From the time he had gotten down off the train and the baggage man had thrown his pack out of the open car door things had been different. Seney was burned, the country was burned over and changed, but it did not matter. It could not all be burned. He hiked along the road, sweating in the sun, climbing to cross the range of hills that separated the railway from the pine plains.
The road ran on, dipping occasionally, but always climbing. He went on up. Finally after going parallel to the burnt hill, he reached the top. Nick leaned back against a stump and slipped out of the pack harness. Ahead of him, as far as he could see, was the pine plain. The burned country stopped off at the left of a range of hills. All ahead islands of dark pine trees rose out of the plain. Far off to the left was the line of the river. Nick followed it with his eye and caught glints of the water in the sun.
There was nothing but the pine plain ahead of him, until the far blue hills that marked the Lake Superior height of land. He could hardly see them faint and far away in the heat-light over the plain. If he looked too steadily they were gone. But if he only half-looked they were there, the far-off hills of the height of land.
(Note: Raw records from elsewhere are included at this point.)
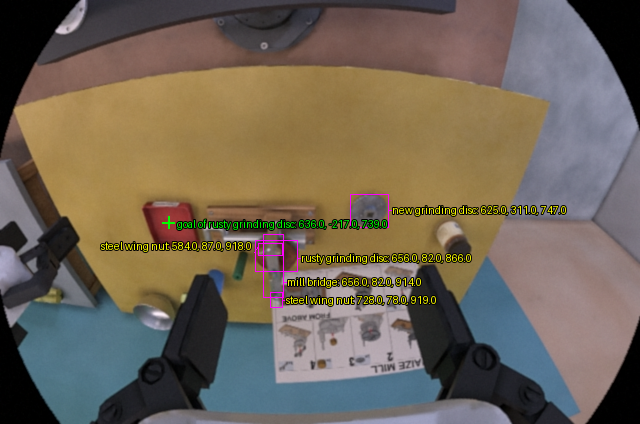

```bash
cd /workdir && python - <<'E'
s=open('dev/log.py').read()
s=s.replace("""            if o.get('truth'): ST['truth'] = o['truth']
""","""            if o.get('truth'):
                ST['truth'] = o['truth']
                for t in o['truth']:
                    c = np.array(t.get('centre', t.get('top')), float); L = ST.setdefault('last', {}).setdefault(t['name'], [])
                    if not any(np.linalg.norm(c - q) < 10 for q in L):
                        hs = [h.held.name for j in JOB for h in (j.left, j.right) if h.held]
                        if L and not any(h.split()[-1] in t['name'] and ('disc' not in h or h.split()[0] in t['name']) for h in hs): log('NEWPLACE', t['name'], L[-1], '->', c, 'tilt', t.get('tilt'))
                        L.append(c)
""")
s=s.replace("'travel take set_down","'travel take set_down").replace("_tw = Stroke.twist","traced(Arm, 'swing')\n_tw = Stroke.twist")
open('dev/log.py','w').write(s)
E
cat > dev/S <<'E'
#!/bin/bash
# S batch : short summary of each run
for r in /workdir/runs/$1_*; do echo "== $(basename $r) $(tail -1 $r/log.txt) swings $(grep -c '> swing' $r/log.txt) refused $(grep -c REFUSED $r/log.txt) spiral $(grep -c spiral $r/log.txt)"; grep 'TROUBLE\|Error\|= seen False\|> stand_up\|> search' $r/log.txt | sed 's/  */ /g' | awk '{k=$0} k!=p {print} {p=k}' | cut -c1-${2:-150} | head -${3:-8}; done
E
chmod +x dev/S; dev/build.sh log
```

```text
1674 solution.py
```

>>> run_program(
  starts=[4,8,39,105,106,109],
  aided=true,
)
Nick sat down against the charred stump and smoked a cigarette. His pack balanced on the top of the stump harness holding ready, a hollow molded in it from his back. Nick sat smoking, looking out over the country. He did not need to get his map out. He knew where he was from the position of the river.
As he smoked his legs stretched out in front of him, he noticed a grasshopper walk along the ground and up onto his woolen sock. The grasshopper was black. As he had walked along the road, climbing, he had started grasshoppers from with dust. They were all black. They were not the big grasshoppers with yellow and black or red and black wings whirring out from their black wing sheathing as they fly up. These were just ordinary hoppers, but all a sooty black in color. Nick had wondered about them as he walked without really thinking about them. Now, as he watched the black hopper that was nibbling at the wool of his sock with its fourway lip he realized that they had all turned black from living in the burned-over land. He realized that the fire must have come the year before, but the grasshoppers were all black now. He wondered how long they would stay that way.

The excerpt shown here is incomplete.